The Anatomy of a Strangulation

If you want to understand the true nature of the "Rules-Based International Order," skip the sanitized State Department briefings about human rights and democracy. Just look 90 miles south of Key West, where 11 million human beings are currently sitting in absolute, terrifying darkness.

This week, the Cuban electrical grid collapsed completely. Millions are without power. Surgeries have been canceled. Water pumps are dead, and whatever little food people had managed to scrape together is rotting in warm refrigerators. The administration’s victory lap on cable news will tell you this is just the inevitable collapse of a decrepit communist relic. But let’s do something radical: let’s look at the actual geopolitical chessboard.

What we are witnessing in Havana isn't just a failure of Marxist economics. It is the culmination of a deliberate, multi-continent, mafia-style strangulation designed by Washington. We have engineered a medieval siege, and we are pretending it’s a natural disaster.

Look at the blueprint. It is a masterclass in weaponized suffering, executed in four distinct steps:

Step One: The Caracas Heist. In January, the United States ousted Nicolás Maduro in Venezuela. You can argue the merits of removing a dictator all day long, but look at the very next move: the administration immediately slapped an absolute blockade on Venezuelan oil heading to Cuba.
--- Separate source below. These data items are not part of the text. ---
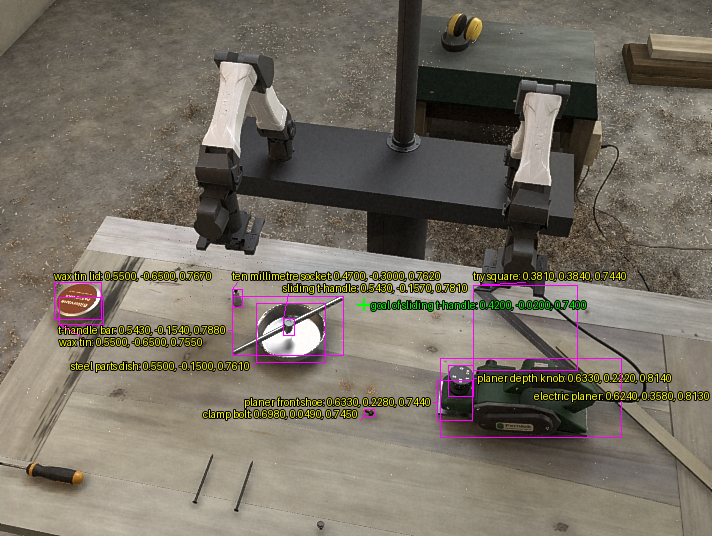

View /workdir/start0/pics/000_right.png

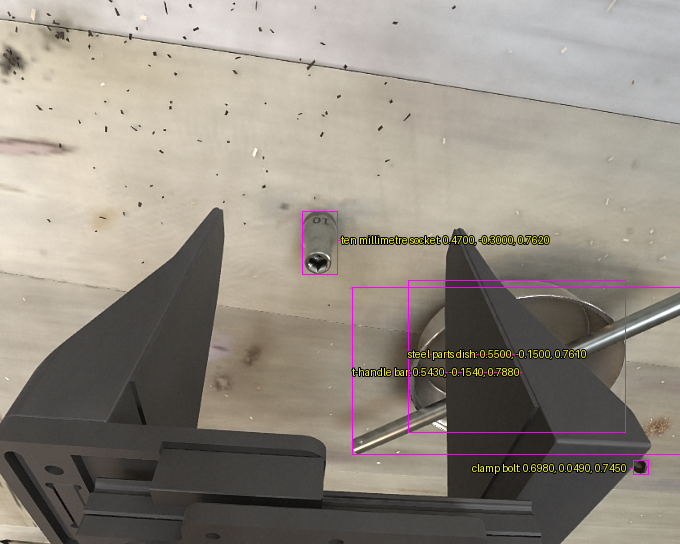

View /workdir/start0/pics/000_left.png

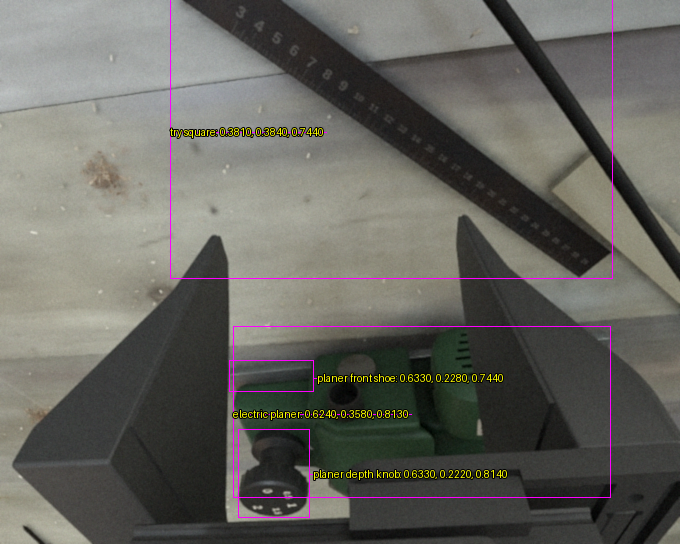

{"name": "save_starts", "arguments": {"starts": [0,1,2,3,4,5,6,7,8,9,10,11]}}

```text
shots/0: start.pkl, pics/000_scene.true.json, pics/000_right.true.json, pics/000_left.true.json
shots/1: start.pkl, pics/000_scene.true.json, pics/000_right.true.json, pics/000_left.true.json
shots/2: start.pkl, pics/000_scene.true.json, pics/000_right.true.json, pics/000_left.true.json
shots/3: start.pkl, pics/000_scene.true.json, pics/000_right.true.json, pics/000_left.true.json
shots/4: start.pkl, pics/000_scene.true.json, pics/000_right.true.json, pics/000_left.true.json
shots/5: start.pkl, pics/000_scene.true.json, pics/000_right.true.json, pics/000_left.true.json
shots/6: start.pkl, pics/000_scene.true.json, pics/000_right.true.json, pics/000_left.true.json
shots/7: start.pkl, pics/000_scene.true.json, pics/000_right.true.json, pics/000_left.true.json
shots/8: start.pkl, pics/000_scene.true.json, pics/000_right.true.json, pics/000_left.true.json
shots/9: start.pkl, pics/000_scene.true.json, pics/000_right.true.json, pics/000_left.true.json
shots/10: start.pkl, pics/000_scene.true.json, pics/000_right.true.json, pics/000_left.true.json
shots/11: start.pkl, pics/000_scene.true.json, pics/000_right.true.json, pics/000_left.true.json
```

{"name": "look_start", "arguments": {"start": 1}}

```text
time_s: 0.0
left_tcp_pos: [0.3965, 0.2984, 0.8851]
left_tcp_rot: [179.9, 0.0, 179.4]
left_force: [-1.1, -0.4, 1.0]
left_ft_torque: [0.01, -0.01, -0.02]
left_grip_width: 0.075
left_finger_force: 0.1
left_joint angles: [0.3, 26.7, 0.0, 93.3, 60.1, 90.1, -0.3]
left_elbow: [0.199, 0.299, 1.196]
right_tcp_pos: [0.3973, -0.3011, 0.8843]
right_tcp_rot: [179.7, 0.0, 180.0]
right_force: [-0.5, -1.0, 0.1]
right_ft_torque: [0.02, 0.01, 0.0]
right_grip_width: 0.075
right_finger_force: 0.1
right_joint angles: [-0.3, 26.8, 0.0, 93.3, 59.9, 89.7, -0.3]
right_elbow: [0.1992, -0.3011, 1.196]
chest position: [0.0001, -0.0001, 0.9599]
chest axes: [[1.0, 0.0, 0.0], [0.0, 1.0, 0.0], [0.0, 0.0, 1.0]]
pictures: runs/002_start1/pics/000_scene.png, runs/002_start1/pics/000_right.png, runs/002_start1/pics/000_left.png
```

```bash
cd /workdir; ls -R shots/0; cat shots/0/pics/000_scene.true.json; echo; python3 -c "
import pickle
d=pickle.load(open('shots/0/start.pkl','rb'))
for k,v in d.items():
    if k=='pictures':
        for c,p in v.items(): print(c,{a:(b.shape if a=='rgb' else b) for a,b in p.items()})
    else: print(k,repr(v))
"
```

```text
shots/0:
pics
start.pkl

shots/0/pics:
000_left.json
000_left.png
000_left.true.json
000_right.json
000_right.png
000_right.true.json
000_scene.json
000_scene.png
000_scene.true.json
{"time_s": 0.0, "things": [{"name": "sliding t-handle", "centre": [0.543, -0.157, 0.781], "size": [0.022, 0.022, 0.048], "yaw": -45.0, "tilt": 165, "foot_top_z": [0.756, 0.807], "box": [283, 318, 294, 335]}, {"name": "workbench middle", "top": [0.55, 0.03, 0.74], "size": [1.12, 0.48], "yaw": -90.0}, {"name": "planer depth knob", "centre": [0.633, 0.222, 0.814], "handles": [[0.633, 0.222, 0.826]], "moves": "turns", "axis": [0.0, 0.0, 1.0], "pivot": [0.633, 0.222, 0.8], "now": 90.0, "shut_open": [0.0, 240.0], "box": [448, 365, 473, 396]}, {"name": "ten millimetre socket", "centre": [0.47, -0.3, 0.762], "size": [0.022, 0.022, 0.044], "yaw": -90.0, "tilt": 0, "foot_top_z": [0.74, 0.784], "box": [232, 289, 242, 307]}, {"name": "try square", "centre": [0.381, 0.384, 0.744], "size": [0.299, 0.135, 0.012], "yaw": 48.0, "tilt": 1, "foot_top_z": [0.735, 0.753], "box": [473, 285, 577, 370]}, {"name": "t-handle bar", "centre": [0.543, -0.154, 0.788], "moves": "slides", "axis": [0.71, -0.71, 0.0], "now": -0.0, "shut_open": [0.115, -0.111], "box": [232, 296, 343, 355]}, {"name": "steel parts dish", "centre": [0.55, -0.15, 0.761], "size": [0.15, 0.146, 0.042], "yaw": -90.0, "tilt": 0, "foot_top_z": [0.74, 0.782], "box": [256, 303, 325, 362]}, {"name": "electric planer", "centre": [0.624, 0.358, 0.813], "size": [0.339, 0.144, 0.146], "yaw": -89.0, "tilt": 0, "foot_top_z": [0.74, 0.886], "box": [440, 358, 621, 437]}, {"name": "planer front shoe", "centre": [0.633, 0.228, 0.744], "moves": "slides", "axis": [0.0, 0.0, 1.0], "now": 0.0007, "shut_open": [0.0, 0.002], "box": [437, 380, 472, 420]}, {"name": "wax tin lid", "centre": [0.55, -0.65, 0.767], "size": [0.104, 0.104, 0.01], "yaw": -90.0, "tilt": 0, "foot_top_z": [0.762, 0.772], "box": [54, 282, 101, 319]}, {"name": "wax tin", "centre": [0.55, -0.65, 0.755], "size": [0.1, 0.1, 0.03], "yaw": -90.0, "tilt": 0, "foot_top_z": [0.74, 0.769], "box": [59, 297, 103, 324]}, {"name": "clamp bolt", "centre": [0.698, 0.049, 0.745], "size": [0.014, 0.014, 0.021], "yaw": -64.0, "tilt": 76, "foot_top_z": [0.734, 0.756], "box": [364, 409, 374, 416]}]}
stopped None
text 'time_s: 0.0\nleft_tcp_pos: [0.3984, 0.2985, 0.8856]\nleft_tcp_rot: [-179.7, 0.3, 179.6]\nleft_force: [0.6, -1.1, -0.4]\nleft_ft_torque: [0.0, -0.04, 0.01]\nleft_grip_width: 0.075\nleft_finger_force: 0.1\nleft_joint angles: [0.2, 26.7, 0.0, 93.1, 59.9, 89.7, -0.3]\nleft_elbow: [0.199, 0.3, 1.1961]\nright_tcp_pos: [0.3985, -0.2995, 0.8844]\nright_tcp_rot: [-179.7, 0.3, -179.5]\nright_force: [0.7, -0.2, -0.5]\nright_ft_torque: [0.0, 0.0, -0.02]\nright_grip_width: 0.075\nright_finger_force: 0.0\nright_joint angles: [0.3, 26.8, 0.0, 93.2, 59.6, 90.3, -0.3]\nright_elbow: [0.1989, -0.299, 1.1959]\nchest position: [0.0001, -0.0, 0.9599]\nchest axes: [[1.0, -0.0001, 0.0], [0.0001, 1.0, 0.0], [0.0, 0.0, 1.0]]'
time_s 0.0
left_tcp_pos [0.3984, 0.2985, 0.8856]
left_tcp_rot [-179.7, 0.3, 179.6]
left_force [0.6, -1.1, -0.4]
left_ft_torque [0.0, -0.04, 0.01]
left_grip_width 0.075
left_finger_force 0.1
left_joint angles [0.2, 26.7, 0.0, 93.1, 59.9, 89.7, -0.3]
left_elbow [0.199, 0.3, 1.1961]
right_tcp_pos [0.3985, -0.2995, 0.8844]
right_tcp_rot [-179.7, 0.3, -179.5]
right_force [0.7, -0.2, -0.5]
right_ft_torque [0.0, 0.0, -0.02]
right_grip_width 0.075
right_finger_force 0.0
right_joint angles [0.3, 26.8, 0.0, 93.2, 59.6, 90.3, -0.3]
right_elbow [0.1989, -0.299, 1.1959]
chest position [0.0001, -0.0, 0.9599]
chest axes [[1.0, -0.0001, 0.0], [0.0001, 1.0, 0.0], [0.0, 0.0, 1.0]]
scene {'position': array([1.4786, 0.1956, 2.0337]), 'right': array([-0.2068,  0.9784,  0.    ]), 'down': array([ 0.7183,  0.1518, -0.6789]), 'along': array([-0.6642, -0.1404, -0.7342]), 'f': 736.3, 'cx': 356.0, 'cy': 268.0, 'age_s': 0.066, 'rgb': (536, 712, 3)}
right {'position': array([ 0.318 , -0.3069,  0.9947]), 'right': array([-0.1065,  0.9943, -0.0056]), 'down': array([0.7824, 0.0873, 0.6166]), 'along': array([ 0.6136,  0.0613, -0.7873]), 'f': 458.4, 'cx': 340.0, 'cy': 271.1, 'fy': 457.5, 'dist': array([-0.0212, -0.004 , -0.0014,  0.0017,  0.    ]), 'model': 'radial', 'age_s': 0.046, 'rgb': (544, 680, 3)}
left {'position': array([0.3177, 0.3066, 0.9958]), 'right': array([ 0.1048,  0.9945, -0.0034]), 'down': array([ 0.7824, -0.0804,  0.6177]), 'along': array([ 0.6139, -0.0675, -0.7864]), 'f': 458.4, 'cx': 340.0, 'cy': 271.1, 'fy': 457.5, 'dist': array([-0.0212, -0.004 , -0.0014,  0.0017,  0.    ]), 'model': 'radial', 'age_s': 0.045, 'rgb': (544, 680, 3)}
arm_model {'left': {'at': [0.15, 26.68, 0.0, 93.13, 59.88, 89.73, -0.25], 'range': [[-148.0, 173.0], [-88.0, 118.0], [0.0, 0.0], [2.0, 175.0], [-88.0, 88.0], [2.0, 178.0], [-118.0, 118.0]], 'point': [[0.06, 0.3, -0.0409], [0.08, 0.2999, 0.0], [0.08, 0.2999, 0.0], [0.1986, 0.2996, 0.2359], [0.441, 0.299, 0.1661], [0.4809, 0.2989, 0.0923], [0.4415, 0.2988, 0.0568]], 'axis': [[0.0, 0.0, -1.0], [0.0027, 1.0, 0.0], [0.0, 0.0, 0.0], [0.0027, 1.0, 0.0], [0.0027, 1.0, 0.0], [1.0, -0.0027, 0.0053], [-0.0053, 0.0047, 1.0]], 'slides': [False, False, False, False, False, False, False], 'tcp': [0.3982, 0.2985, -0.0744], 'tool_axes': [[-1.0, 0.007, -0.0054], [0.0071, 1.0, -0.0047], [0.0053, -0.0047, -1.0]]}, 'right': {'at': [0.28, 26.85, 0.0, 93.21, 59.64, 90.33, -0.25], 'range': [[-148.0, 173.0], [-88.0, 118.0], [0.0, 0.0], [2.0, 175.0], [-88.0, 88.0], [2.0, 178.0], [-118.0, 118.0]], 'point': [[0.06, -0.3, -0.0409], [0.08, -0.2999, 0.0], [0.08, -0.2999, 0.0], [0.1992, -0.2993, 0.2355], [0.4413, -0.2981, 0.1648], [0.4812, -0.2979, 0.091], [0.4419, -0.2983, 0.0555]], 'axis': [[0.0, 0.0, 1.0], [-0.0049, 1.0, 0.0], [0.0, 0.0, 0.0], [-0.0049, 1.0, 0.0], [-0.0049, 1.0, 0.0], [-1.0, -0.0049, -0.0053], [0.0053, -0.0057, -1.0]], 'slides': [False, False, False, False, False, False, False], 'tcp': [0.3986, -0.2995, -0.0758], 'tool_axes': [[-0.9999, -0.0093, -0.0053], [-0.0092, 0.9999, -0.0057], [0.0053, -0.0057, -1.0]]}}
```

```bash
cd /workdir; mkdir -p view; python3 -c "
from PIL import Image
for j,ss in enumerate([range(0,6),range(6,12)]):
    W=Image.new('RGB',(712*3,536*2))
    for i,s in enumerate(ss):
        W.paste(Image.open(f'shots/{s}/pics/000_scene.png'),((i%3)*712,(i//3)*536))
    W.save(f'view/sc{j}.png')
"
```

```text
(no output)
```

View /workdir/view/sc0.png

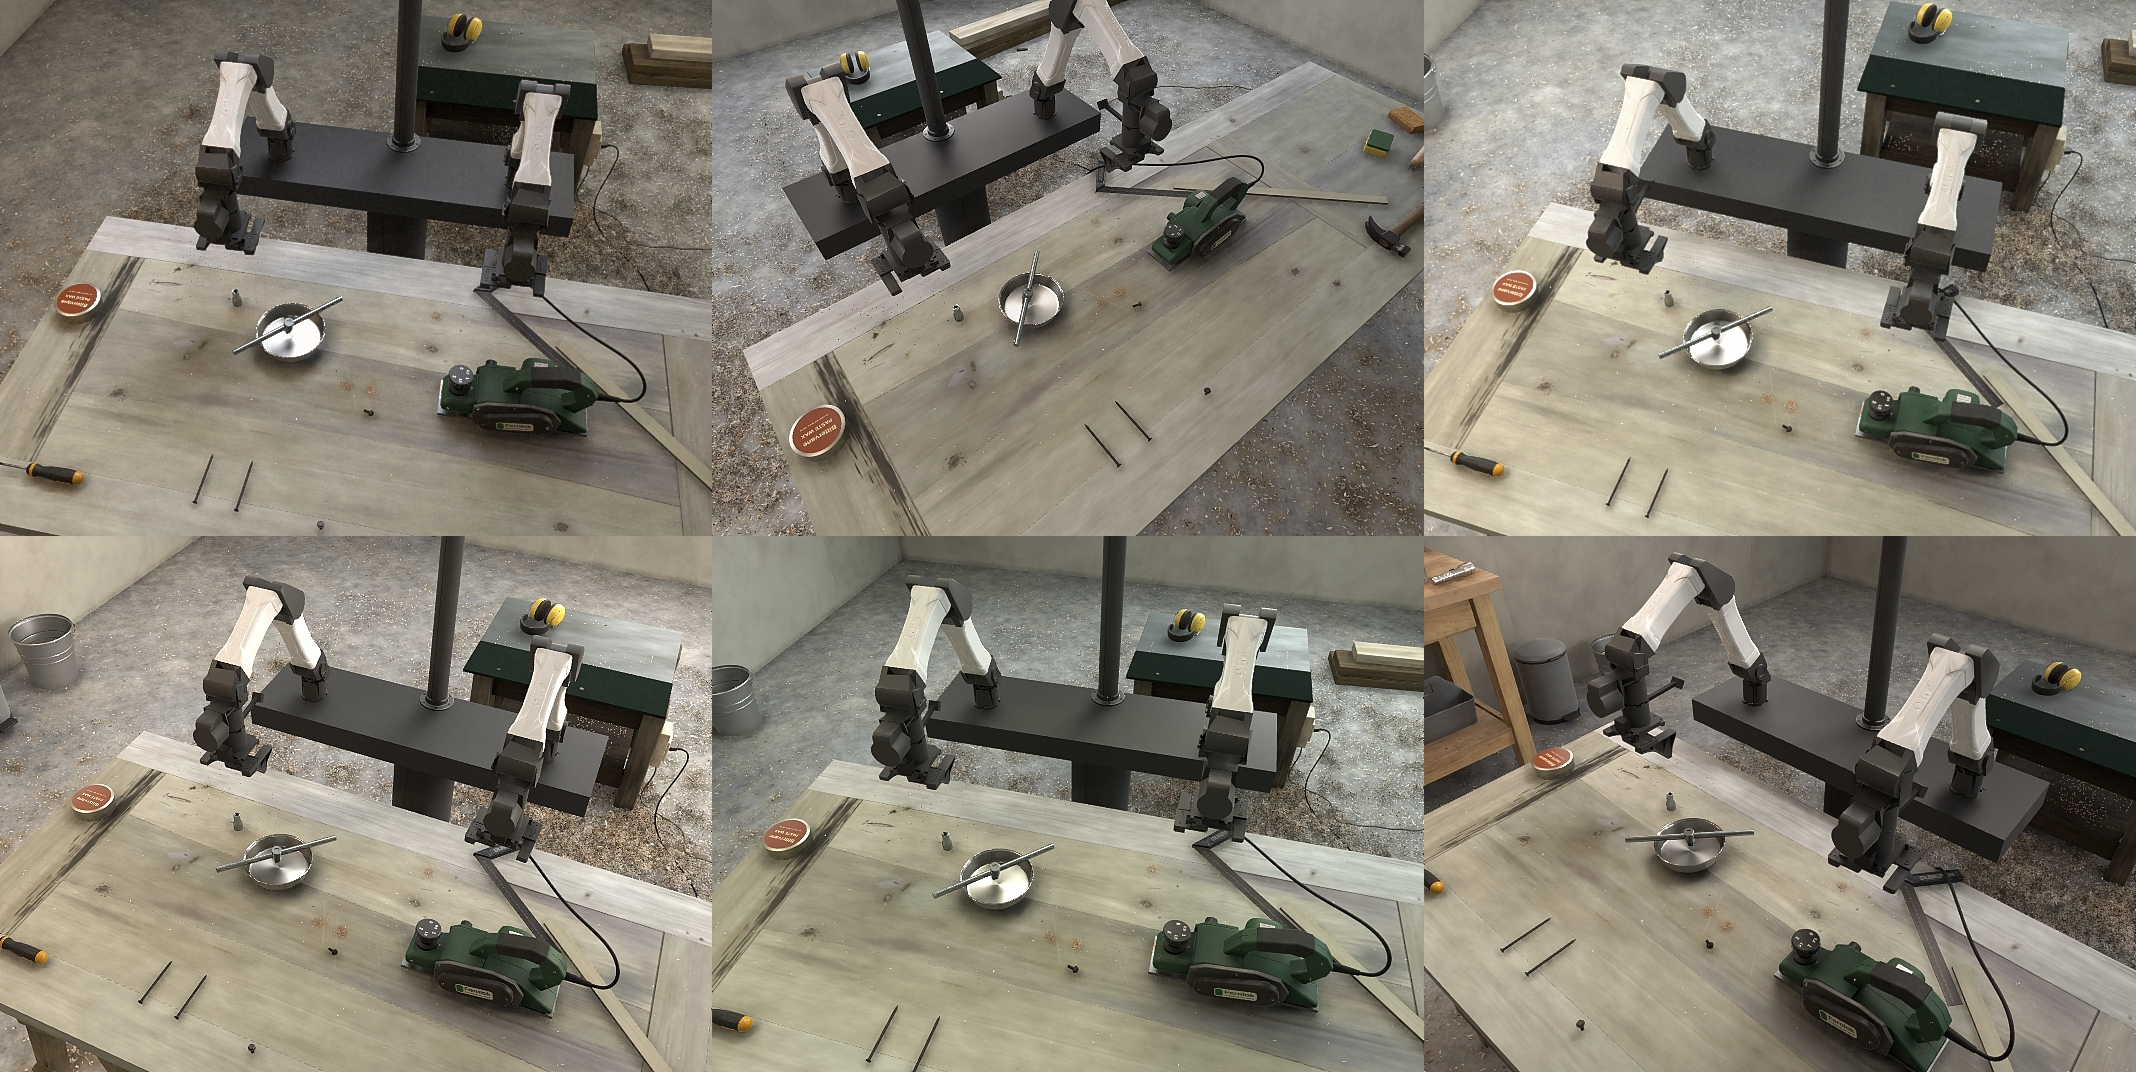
Venezuela was supplying 35,000 barrels a day, the lifeblood keeping Cuban hospitals and generators running. We didn't just cut the cord; the White House threatened crippling tariffs on any country on Earth that dared to sell a drop of fuel to Havana.

Step Two: The Moscow Squeeze. With Venezuela offline, Cuba’s historical backup generator was Russia. But Washington had already taken care of that. By heavily sanctioning the Russian economy to the stone age over the invasion of Ukraine, cutting Moscow out of SWIFT and global shipping lanes, we guaranteed that Putin’s ability to offer debt forgiveness or ship discounted fuel to the island was severely crippled. We weaponized the global financial system to punish Russian aggression, but the collateral damage was conveniently severing Cuba's secondary artery.

Step Three: The Tehran Distraction. Now, we are dropping millions of dollars worth of Tomahawk missiles on Iran. Why? Because the administration demands total financial hegemony. Iran has historically been one of the few heavily sanctioned nations willing to sail a tanker of crude oil to Venezuela or Cuba when no one else would. By setting the Middle East on fire and bombing Iranian infrastructure, we aren't just engaging in a reckless forever war; we are eliminating the absolute last rogue supplier capable of keeping the lights on in Havana.

Step Four: The Gaza Hypocrisy. And here is the kicker, the sheer cynical glue holding this entire unethical operation together. How does Washington legally and morally justify this economic asphyxiation of 11 million Cubans? By keeping them on the "State Sponsors of Terrorism" list.

Take a step back and absorb the breathtaking hypocrisy of that. The United States currently provides infinite diplomatic cover and billions of dollars in heavy munitions to Israel while it flattens Gaza, funding and arming an actual, real-time humanitarian catastrophe that has horrified the Global South. Yet, we starve the Cuban people, denying them fuel, medicine, and basic sanitation, because their government is on an ideological naughty list drawn up by Cold War relics in D.C.

We fund the bombs falling on children in the Levant, but we claim Cuba is the terror threat so we can legally block oil shipments from reaching their power plants.

The strategy is clear, and it is monstrous. We are suffocating an island populace, depriving them of the basic biological necessities of modern life, electricity, clean water, edible food, in the explicit hope that they become so desperate, so starved, and so enraged that they overthrow their government for us. The administration literally calls it a "friendly takeover."

There is nothing friendly about tying a plastic bag over a nation's head and blaming them when they stop breathing. It is an unethical, manufactured crisis. We aren't liberating the Cuban people; we are using their suffering as a geopolitical weapon. And we are doing it in the dark.